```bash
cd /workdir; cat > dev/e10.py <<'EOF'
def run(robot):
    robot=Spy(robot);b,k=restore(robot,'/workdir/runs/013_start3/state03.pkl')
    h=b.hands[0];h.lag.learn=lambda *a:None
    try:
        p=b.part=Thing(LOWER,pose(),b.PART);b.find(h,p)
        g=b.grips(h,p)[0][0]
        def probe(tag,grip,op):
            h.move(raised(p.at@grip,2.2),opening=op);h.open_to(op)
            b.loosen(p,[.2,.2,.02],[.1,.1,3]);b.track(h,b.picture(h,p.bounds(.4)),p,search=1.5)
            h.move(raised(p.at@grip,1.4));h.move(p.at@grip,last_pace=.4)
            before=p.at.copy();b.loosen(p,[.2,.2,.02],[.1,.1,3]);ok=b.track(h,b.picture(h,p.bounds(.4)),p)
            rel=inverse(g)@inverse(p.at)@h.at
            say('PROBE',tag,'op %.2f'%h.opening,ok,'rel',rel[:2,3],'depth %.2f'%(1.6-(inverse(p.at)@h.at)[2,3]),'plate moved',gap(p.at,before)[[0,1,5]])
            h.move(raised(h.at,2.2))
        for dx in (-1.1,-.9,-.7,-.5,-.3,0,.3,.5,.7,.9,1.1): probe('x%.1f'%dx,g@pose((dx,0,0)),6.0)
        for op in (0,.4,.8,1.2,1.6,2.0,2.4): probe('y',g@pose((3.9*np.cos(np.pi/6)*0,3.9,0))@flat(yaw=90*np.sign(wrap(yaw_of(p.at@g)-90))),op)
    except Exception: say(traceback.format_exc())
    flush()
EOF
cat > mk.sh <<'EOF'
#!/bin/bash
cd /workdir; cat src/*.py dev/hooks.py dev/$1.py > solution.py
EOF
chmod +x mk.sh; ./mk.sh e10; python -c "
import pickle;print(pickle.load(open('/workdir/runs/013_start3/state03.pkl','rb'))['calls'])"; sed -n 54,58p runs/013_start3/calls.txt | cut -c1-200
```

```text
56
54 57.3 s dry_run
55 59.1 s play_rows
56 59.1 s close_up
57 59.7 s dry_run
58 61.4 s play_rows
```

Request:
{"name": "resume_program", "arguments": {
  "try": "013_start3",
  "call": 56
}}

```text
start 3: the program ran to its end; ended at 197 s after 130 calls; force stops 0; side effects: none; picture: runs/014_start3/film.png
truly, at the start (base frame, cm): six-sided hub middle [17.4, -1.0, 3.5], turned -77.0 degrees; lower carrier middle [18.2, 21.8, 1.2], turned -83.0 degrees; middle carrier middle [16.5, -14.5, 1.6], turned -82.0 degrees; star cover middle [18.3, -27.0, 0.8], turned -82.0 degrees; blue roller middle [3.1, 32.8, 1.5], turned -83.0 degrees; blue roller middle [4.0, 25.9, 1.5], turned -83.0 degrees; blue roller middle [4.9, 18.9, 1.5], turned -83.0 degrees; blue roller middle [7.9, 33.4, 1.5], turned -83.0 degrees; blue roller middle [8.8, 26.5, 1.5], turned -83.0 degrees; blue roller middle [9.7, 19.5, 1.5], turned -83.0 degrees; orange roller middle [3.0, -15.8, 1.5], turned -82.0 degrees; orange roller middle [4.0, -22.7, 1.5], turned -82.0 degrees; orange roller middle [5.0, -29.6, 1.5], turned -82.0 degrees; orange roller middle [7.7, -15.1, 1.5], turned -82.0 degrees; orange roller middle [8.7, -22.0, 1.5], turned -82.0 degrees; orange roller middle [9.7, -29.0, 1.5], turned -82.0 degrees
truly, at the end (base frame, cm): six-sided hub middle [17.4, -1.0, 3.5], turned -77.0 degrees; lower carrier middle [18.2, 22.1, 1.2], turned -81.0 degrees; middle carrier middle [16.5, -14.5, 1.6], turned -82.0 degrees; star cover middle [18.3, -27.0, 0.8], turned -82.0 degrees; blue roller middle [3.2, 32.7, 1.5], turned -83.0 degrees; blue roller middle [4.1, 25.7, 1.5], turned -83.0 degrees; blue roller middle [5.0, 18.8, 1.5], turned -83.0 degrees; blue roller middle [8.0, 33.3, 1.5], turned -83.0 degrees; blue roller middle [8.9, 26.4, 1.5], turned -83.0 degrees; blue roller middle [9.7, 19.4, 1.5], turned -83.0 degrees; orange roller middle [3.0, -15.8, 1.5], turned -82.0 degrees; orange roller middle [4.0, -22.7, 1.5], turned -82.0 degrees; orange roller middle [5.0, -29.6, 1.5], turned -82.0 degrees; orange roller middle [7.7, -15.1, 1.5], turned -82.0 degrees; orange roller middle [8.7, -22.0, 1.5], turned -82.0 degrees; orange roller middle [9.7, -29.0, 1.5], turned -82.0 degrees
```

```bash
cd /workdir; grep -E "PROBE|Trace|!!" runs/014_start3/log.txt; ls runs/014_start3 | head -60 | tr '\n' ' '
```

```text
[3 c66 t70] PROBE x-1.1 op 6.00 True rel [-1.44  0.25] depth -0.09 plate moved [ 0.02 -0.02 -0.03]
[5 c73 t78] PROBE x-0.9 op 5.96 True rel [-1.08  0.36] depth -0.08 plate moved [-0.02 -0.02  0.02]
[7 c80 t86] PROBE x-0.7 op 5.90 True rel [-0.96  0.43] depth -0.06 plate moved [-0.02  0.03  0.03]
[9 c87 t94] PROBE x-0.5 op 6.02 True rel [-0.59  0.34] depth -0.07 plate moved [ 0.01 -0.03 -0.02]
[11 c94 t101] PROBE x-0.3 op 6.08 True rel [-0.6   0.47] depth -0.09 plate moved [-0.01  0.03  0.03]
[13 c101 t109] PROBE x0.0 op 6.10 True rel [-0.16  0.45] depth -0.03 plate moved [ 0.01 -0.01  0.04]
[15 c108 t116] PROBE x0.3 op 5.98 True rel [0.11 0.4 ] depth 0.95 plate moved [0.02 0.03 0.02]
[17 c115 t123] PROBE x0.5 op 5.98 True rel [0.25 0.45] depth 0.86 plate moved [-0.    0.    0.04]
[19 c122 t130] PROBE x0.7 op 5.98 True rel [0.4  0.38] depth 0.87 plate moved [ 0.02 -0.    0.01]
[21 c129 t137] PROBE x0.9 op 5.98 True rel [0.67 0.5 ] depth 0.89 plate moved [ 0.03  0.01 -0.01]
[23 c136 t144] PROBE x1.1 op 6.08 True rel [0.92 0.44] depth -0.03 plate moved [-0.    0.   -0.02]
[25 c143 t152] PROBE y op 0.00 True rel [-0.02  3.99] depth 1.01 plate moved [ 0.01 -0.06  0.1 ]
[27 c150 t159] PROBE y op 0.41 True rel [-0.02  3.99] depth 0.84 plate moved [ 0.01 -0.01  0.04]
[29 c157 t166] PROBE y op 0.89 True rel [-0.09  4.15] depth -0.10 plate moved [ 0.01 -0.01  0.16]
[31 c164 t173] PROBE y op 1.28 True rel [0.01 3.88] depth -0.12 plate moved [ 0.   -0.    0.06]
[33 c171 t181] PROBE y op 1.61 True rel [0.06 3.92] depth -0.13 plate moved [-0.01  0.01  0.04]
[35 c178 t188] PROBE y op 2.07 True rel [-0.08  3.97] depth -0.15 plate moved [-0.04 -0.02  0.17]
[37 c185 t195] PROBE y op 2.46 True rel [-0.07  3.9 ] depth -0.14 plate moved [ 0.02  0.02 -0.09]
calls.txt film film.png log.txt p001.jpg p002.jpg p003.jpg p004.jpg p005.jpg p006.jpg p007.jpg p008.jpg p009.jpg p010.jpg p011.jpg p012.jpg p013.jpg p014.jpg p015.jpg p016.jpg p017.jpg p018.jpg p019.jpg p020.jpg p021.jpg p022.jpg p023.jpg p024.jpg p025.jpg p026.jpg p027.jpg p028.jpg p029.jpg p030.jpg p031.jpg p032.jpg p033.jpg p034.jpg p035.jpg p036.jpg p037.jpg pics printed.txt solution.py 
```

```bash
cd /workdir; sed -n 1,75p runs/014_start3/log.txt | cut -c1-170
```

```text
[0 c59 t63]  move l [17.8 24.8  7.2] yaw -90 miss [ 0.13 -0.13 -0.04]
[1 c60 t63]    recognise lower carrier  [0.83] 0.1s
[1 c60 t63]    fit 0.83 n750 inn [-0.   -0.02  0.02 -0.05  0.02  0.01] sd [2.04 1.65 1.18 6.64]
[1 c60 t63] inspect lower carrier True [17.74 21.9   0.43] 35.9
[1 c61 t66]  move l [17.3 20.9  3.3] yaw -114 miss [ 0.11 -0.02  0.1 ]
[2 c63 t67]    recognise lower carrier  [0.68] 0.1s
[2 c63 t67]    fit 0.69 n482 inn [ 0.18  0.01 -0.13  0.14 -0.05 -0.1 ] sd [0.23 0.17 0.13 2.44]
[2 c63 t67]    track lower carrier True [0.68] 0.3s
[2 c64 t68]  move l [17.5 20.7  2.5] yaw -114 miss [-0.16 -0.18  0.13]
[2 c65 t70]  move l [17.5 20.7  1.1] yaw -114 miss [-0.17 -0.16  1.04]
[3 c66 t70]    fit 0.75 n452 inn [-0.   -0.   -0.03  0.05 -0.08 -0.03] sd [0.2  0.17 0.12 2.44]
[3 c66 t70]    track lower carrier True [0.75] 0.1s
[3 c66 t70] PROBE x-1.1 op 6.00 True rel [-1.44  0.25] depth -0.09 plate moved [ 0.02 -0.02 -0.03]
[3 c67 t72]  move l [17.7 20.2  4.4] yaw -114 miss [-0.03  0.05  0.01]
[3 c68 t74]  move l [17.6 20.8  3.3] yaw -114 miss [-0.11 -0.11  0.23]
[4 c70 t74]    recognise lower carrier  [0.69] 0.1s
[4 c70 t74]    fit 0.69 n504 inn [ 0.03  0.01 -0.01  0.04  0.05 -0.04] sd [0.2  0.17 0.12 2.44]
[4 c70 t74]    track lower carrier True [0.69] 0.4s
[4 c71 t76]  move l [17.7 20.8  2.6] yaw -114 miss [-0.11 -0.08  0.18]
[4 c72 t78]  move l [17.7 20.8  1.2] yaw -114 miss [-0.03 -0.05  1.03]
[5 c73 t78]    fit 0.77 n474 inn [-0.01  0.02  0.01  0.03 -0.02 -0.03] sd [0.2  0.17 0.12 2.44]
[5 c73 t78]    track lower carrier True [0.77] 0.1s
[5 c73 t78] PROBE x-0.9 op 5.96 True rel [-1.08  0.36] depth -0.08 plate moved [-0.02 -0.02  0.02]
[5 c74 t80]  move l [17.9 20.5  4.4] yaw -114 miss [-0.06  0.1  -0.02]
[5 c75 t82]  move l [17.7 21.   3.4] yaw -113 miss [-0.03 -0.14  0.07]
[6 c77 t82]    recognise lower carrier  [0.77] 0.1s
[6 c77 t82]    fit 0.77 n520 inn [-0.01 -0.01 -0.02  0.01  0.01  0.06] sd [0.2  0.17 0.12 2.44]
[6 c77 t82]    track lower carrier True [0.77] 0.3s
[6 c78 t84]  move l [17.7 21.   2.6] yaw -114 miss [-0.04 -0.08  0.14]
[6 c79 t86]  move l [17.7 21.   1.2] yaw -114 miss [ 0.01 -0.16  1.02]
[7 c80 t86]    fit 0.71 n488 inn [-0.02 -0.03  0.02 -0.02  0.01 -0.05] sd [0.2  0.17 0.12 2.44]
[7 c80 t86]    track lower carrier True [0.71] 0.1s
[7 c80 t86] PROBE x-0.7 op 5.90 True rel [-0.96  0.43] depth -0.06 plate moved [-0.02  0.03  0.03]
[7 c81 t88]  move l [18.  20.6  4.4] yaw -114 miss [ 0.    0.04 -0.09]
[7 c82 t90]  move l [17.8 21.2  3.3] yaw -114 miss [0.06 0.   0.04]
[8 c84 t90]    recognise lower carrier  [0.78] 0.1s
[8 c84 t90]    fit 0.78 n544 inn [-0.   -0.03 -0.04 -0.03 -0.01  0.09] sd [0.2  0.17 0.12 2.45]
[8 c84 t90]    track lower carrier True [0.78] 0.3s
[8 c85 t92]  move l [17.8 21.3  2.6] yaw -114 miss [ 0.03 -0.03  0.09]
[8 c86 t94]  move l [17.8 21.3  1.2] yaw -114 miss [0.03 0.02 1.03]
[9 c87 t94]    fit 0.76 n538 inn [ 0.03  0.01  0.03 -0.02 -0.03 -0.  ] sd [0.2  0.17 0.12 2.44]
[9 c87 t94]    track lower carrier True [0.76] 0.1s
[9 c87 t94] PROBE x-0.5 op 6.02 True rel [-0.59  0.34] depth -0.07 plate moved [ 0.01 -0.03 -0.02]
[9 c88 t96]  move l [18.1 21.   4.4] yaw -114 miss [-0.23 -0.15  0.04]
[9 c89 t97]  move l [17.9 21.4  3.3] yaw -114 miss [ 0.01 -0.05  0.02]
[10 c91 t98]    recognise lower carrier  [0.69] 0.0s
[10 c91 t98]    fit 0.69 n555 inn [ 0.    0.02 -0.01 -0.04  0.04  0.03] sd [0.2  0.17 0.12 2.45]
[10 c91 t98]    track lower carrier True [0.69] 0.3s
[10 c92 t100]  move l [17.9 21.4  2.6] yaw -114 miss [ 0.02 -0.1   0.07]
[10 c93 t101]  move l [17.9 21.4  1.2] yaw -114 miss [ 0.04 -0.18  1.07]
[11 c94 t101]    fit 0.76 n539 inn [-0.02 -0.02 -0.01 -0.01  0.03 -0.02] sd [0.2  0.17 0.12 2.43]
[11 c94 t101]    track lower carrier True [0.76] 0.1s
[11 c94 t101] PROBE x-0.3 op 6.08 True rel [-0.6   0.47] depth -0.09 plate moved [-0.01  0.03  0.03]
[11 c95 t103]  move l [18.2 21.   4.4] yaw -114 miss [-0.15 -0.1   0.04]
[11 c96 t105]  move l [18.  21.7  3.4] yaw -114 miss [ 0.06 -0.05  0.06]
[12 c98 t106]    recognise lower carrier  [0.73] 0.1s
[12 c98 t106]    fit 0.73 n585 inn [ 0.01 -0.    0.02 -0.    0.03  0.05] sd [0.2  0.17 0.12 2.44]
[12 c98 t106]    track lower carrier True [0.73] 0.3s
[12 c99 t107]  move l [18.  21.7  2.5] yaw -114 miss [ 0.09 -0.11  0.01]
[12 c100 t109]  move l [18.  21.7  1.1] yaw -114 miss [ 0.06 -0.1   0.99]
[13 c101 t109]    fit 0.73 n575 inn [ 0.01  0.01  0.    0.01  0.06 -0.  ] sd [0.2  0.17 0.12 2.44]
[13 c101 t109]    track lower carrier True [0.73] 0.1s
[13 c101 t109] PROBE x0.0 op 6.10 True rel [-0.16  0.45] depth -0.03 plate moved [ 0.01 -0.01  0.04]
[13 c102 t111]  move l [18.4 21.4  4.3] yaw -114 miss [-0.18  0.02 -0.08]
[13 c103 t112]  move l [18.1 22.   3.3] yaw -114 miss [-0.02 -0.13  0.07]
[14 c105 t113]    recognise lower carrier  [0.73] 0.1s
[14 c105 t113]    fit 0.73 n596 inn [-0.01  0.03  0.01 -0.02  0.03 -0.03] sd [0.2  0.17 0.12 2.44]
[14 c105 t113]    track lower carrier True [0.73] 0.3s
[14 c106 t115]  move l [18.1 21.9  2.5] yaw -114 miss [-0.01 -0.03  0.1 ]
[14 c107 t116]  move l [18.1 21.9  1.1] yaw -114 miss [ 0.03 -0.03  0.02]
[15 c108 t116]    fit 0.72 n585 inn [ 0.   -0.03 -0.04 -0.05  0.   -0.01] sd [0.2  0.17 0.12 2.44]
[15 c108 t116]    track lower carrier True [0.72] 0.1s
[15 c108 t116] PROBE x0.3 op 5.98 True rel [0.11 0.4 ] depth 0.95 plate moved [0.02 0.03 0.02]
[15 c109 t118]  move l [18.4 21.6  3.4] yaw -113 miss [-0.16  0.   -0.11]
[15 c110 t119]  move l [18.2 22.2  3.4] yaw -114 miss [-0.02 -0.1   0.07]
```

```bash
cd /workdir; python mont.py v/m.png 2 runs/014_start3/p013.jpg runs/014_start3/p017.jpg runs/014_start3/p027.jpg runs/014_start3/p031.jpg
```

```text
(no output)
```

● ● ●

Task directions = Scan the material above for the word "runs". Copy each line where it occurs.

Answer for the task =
    robot=Spy(robot);b,k=restore(robot,'/workdir/runs/013_start3/state03.pkl')
import pickle;print(pickle.load(open('/workdir/runs/013_start3/state03.pkl','rb'))['calls'])"; sed -n 54,58p runs/013_start3/calls.txt | cut -c1-200
start 3: the program ran to its end; ended at 197 s after 130 calls; force stops 0; side effects: none; picture: runs/014_start3/film.png
cd /workdir; grep -E "PROBE|Trace|!!" runs/014_start3/log.txt; ls runs/014_start3 | head -60 | tr '\n' ' '
cd /workdir; sed -n 1,75p runs/014_start3/log.txt | cut -c1-170
cd /workdir; python mont.py v/m.png 2 runs/014_start3/p013.jpg runs/014_start3/p017.jpg runs/014_start3/p027.jpg runs/014_start3/p031.jpg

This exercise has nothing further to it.